Places, like property prices, go up and down. Margate, in the most northerly corner of Kent, is just beginning the uncertain journey upwards again. The county’s largest resort, it has acres of ribbed brown sand and a harbour enclosed by a pier, ending in a lighthouse.
Margate thrived when Turner painted there, and London workers arrived by daily packet for a waft of ozone, cockles and jellied eels. There are tall terraced houses in Regency stucco and Georgian brick, and knapped-flint cottages; a gloriously kitsch Winter Gardens, a shell grotto and the Royal Sea Bathing Hospital, sponsored by George III. There is also the wreckage of mass tourism — bingo, Butlins, arcades, the boarded-up wastes of Dreamland Fun Park and a defunct Lido and Scenic Railway. The Tate-backed Turner Gallery was a regeneration scheme that stalled. Unemployment, demolition, drugs, crime, asylum seekers and a Migrant Relief Centre are here. By south-eastern standards, houses are still pretty cheap. Tracey Emin is Margate’s only success story.
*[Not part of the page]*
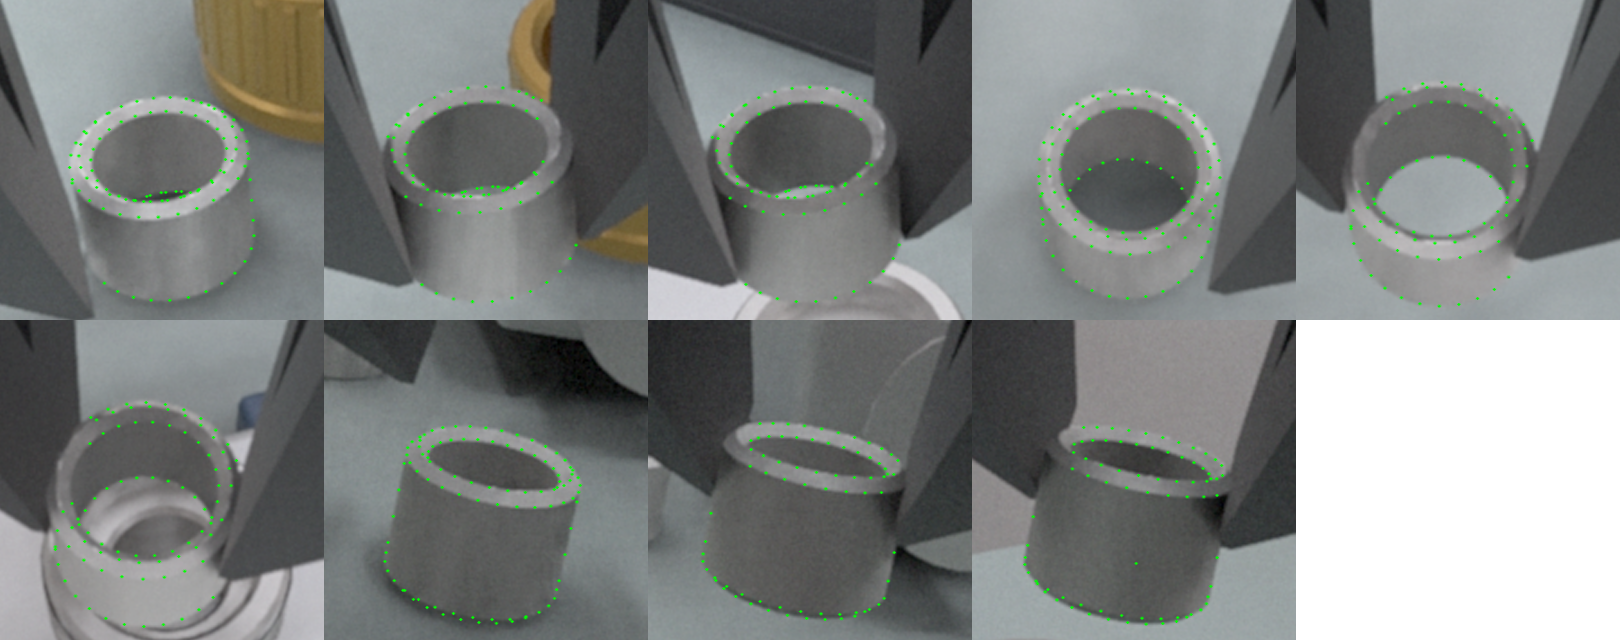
This is where that strange, magical organisation Artangel comes in. It aims to make art outside the gallery, matching up artists, contexts and audiences to get something relevant, democratic and unmediated. For Margate, it commissioned Penny Woolcock, a filmmaker with a social conscience. With Artangel’s co-directors, Michael Morris and James Lingwood, she came here and found herself thinking of the Old Testament story, the flight of the children of Israel out of Egypt. Over four years, with funding from various art charities, Kent County Council, Channel 4 and elsewhere, hundreds of local people were co-opted to become the actors, singers, musicians, technicians, painters and helpers needed for The Margate Exodus. Antony Gormley’s contribution was ‘Waste Man’, an 80-ft sculpture of recycled rubbish (a metaphor for the biblical pillar of fire, a Golden Calf), built by the people of Margate and burned for the people, a public spectacle on camera.